Migrated from eDJGroupInc.com. Author: Barry Murphy. Published: 2011-06-09 05:30:53Format, images and links may no longer function correctly. No sooner did Recommind announce that it had patented predictive coding, there was an article on law.com about the unhappy reaction of Recommind’s competitors.  With the blogosphere chirping, I thought it a good idea to weigh in on this news.   I read the Recommind press release, which states that the patent covers “systems and methods for iterative computer-assisted document analysis and review. This patent gives Recommind, its customers and its partners exclusive rights to use, host and sell systems and processes for iterative, computer-expedited document review.”  It is not hard to see why competitors are reacting defensively to this release – since it would appear at first glance that Recommind would be the only company allowed to provide predictive coding software.

I spoke to Craig Carpenter, VP of Marketing at Recommind to get the company’s position. According to Craig, the press release is “about more than terminology: it is about a process patent covering ‘systems and processes’ for iterative, computer-assisted review. Recommind believes it has long been on the record as to exactly what predictive coding is, and as a result of this patent, it expects competing vendors to follow suit accordingly, and stop claiming predictive coding capabilities they do not have.”  Clearly, Recommind feels it has pioneered the concept of predictive coding and doesn’t want any competitors riding on coattails.  Of note, Recommind is not putting a trademark on the term “predictive coding,” meaning that other vendors can still use the term. In reality, though, Recommind is banking on interest in predictive coding to continue to grow. The company has purchased the URL www.predictivecoding.com and that site is clearly a marketing vehicle for Recommind.
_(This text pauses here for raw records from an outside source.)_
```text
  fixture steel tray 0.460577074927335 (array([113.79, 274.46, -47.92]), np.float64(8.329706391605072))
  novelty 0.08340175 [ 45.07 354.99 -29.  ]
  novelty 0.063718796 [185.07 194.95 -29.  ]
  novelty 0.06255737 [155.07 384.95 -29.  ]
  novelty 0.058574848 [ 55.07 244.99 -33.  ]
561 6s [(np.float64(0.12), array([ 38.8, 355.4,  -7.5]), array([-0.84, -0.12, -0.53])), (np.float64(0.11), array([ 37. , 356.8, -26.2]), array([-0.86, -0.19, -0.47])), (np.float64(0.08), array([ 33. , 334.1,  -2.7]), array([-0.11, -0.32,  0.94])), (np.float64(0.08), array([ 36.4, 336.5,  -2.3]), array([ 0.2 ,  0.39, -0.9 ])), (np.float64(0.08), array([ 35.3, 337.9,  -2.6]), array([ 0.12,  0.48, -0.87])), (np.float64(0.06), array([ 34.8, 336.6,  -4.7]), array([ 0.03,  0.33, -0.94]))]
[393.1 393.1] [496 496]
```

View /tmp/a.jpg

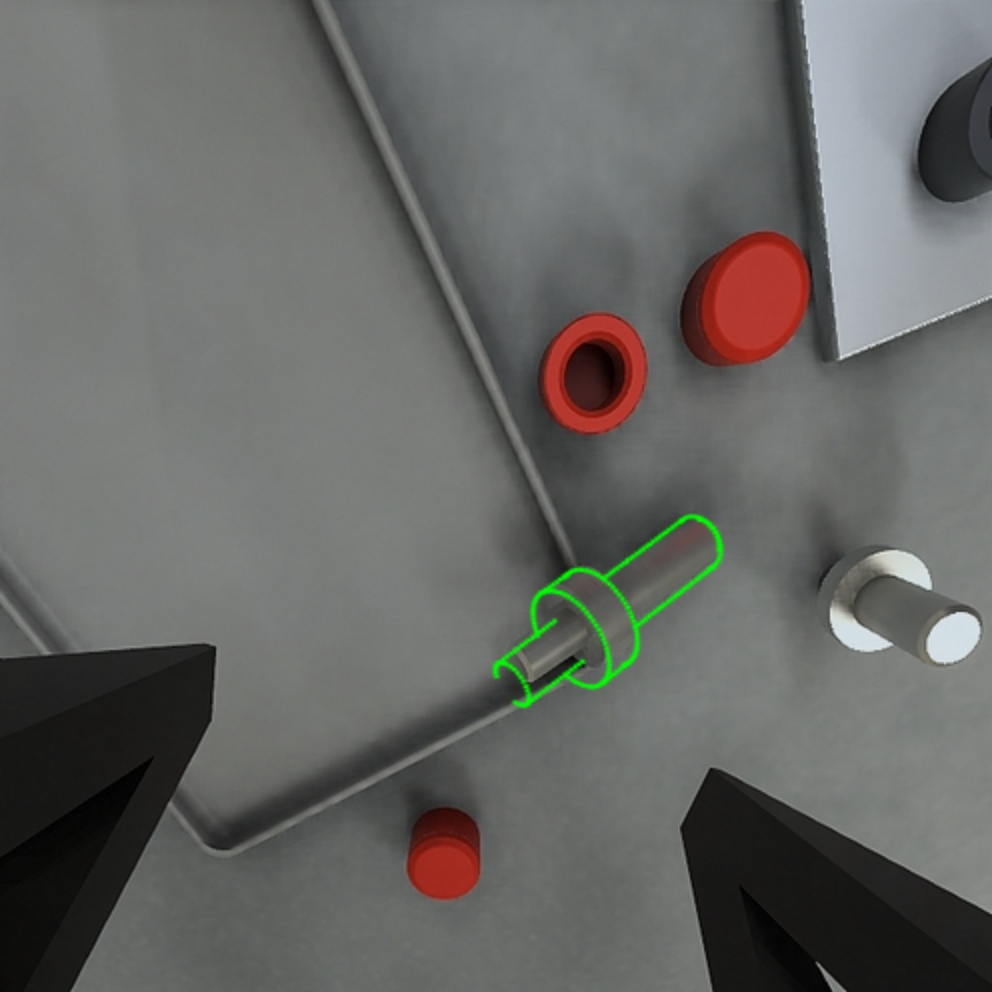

One market factor to consider is that this could have a chilling effect on the use of predictive coding tools from other vendors – since clients probably won’t want to get caught in the middle of a patent war.  One could hypothesize that Recommind is hoping for just that.  Even though the company claims they don’t see lawsuits on the horizon, one does have to wonder why they went through the whole patent process to begin with.  Coupled with the URL purchase for the marketing site, it sure seems like Recommind is doubling-down on predictive coding, so why not protect that investment with litigation?

The competitive response will be interesting. Already, competitors are wondering aloud how Recommind could patent something that is comprised of approaches that have been around for many years. Carpenter points out that the patent is truly about the marriage of technology and workflow. One very real risk for Recommind is that the rest of the market bands together and gets behind a different term, such as predictive tagging. If that happens, Recommind could wind up on its own predictive coding island, having put a ton of resources behind a term that loses traction. Carpenter’s argument to that is that “the patent covers not the terminology, but the technology and the processes, no matter what they are called.”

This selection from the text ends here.